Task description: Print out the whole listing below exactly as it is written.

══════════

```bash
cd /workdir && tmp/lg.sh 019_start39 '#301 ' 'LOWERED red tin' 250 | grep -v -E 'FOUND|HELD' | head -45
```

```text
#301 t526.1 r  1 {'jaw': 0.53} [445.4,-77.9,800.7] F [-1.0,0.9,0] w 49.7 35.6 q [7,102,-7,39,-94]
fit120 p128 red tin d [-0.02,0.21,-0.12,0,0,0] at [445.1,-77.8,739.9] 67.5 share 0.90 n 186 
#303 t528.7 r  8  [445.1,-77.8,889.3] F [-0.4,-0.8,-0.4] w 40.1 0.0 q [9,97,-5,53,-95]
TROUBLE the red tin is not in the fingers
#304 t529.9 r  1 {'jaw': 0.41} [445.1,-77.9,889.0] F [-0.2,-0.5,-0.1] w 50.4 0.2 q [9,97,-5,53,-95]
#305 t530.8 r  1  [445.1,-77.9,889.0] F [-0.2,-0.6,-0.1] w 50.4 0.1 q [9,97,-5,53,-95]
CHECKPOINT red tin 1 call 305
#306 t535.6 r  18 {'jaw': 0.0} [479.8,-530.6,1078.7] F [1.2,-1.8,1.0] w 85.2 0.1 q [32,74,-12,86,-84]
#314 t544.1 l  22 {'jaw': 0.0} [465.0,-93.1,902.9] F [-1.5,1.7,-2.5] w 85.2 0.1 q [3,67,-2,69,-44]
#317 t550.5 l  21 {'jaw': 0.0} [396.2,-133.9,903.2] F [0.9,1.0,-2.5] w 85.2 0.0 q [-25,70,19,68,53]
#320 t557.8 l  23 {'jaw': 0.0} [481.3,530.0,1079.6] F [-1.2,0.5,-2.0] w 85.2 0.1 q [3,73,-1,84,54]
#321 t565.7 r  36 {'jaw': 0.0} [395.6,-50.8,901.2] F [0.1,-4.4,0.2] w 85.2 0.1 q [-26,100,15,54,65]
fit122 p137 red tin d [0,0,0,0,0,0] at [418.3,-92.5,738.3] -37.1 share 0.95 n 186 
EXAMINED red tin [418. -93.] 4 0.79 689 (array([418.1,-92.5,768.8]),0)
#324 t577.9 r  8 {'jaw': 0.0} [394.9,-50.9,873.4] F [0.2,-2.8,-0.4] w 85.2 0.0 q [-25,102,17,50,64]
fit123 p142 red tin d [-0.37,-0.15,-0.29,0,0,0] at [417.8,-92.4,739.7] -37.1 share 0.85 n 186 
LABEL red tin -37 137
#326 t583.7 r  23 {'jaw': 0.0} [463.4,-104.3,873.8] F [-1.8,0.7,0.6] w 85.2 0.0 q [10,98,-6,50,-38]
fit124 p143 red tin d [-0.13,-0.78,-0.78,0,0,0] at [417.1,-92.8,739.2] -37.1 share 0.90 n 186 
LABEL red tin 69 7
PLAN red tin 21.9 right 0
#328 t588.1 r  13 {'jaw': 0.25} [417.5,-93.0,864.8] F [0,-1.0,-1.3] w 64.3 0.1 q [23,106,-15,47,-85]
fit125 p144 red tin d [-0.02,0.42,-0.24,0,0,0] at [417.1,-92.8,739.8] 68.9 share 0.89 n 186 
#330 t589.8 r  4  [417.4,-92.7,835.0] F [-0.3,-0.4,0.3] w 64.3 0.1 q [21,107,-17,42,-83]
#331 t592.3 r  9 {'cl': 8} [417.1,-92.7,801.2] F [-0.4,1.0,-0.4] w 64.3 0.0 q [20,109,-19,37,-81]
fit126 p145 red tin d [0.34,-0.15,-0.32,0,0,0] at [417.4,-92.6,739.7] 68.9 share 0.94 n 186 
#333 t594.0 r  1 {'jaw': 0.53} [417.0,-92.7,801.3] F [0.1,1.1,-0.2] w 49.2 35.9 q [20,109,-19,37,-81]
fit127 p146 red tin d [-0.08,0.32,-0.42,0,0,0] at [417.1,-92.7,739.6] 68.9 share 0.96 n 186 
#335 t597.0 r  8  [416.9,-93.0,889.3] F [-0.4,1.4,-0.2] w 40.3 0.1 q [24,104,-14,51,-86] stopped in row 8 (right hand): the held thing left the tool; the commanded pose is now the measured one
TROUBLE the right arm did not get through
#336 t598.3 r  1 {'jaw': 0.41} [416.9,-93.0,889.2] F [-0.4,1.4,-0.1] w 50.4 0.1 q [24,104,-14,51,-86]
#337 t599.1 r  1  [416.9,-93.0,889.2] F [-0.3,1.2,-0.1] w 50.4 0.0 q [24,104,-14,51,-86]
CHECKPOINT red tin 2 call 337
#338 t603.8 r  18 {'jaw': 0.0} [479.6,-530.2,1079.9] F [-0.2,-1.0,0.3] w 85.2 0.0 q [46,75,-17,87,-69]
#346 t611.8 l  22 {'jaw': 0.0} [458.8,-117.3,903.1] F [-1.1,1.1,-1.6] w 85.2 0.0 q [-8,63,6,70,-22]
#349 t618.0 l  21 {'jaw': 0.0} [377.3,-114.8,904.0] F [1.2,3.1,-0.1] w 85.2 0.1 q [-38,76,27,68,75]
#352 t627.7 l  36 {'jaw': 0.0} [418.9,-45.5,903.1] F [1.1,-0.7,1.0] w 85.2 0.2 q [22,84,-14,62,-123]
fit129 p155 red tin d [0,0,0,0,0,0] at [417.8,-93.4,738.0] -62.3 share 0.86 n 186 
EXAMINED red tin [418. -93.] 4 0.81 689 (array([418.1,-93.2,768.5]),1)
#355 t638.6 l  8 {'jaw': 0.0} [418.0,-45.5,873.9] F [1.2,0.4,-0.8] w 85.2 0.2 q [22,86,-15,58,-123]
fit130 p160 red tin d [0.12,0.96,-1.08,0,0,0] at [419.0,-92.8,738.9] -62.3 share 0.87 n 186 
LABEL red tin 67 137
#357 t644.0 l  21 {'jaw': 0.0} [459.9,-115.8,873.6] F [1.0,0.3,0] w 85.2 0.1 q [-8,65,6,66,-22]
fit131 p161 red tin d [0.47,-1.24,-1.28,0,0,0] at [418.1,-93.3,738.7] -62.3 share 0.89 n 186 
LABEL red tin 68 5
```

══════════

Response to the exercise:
```bash
cd /workdir && tmp/lg.sh 019_start39 '#301 ' 'LOWERED red tin' 250 | grep -v -E 'FOUND|HELD' | head -45
```

```text
#301 t526.1 r  1 {'jaw': 0.53} [445.4,-77.9,800.7] F [-1.0,0.9,0] w 49.7 35.6 q [7,102,-7,39,-94]
fit120 p128 red tin d [-0.02,0.21,-0.12,0,0,0] at [445.1,-77.8,739.9] 67.5 share 0.90 n 186 
#303 t528.7 r  8  [445.1,-77.8,889.3] F [-0.4,-0.8,-0.4] w 40.1 0.0 q [9,97,-5,53,-95]
TROUBLE the red tin is not in the fingers
#304 t529.9 r  1 {'jaw': 0.41} [445.1,-77.9,889.0] F [-0.2,-0.5,-0.1] w 50.4 0.2 q [9,97,-5,53,-95]
#305 t530.8 r  1  [445.1,-77.9,889.0] F [-0.2,-0.6,-0.1] w 50.4 0.1 q [9,97,-5,53,-95]
CHECKPOINT red tin 1 call 305
#306 t535.6 r  18 {'jaw': 0.0} [479.8,-530.6,1078.7] F [1.2,-1.8,1.0] w 85.2 0.1 q [32,74,-12,86,-84]
#314 t544.1 l  22 {'jaw': 0.0} [465.0,-93.1,902.9] F [-1.5,1.7,-2.5] w 85.2 0.1 q [3,67,-2,69,-44]
#317 t550.5 l  21 {'jaw': 0.0} [396.2,-133.9,903.2] F [0.9,1.0,-2.5] w 85.2 0.0 q [-25,70,19,68,53]
#320 t557.8 l  23 {'jaw': 0.0} [481.3,530.0,1079.6] F [-1.2,0.5,-2.0] w 85.2 0.1 q [3,73,-1,84,54]
#321 t565.7 r  36 {'jaw': 0.0} [395.6,-50.8,901.2] F [0.1,-4.4,0.2] w 85.2 0.1 q [-26,100,15,54,65]
fit122 p137 red tin d [0,0,0,0,0,0] at [418.3,-92.5,738.3] -37.1 share 0.95 n 186 
EXAMINED red tin [418. -93.] 4 0.79 689 (array([418.1,-92.5,768.8]),0)
#324 t577.9 r  8 {'jaw': 0.0} [394.9,-50.9,873.4] F [0.2,-2.8,-0.4] w 85.2 0.0 q [-25,102,17,50,64]
fit123 p142 red tin d [-0.37,-0.15,-0.29,0,0,0] at [417.8,-92.4,739.7] -37.1 share 0.85 n 186 
LABEL red tin -37 137
#326 t583.7 r  23 {'jaw': 0.0} [463.4,-104.3,873.8] F [-1.8,0.7,0.6] w 85.2 0.0 q [10,98,-6,50,-38]
fit124 p143 red tin d [-0.13,-0.78,-0.78,0,0,0] at [417.1,-92.8,739.2] -37.1 share 0.90 n 186 
LABEL red tin 69 7
PLAN red tin 21.9 right 0
#328 t588.1 r  13 {'jaw': 0.25} [417.5,-93.0,864.8] F [0,-1.0,-1.3] w 64.3 0.1 q [23,106,-15,47,-85]
fit125 p144 red tin d [-0.02,0.42,-0.24,0,0,0] at [417.1,-92.8,739.8] 68.9 share 0.89 n 186 
#330 t589.8 r  4  [417.4,-92.7,835.0] F [-0.3,-0.4,0.3] w 64.3 0.1 q [21,107,-17,42,-83]
#331 t592.3 r  9 {'cl': 8} [417.1,-92.7,801.2] F [-0.4,1.0,-0.4] w 64.3 0.0 q [20,109,-19,37,-81]
fit126 p145 red tin d [0.34,-0.15,-0.32,0,0,0] at [417.4,-92.6,739.7] 68.9 share 0.94 n 186 
#333 t594.0 r  1 {'jaw': 0.53} [417.0,-92.7,801.3] F [0.1,1.1,-0.2] w 49.2 35.9 q [20,109,-19,37,-81]
fit127 p146 red tin d [-0.08,0.32,-0.42,0,0,0] at [417.1,-92.7,739.6] 68.9 share 0.96 n 186 
#335 t597.0 r  8  [416.9,-93.0,889.3] F [-0.4,1.4,-0.2] w 40.3 0.1 q [24,104,-14,51,-86] stopped in row 8 (right hand): the held thing left the tool; the commanded pose is now the measured one
TROUBLE the right arm did not get through
#336 t598.3 r  1 {'jaw': 0.41} [416.9,-93.0,889.2] F [-0.4,1.4,-0.1] w 50.4 0.1 q [24,104,-14,51,-86]
#337 t599.1 r  1  [416.9,-93.0,889.2] F [-0.3,1.2,-0.1] w 50.4 0.0 q [24,104,-14,51,-86]
CHECKPOINT red tin 2 call 337
#338 t603.8 r  18 {'jaw': 0.0} [479.6,-530.2,1079.9] F [-0.2,-1.0,0.3] w 85.2 0.0 q [46,75,-17,87,-69]
#346 t611.8 l  22 {'jaw': 0.0} [458.8,-117.3,903.1] F [-1.1,1.1,-1.6] w 85.2 0.0 q [-8,63,6,70,-22]
#349 t618.0 l  21 {'jaw': 0.0} [377.3,-114.8,904.0] F [1.2,3.1,-0.1] w 85.2 0.1 q [-38,76,27,68,75]
#352 t627.7 l  36 {'jaw': 0.0} [418.9,-45.5,903.1] F [1.1,-0.7,1.0] w 85.2 0.2 q [22,84,-14,62,-123]
fit129 p155 red tin d [0,0,0,0,0,0] at [417.8,-93.4,738.0] -62.3 share 0.86 n 186 
EXAMINED red tin [418. -93.] 4 0.81 689 (array([418.1,-93.2,768.5]),1)
#355 t638.6 l  8 {'jaw': 0.0} [418.0,-45.5,873.9] F [1.2,0.4,-0.8] w 85.2 0.2 q [22,86,-15,58,-123]
fit130 p160 red tin d [0.12,0.96,-1.08,0,0,0] at [419.0,-92.8,738.9] -62.3 share 0.87 n 186 
LABEL red tin 67 137
#357 t644.0 l  21 {'jaw': 0.0} [459.9,-115.8,873.6] F [1.0,0.3,0] w 85.2 0.1 q [-8,65,6,66,-22]
fit131 p161 red tin d [0.47,-1.24,-1.28,0,0,0] at [418.1,-93.3,738.7] -62.3 share 0.89 n 186 
LABEL red tin 68 5
```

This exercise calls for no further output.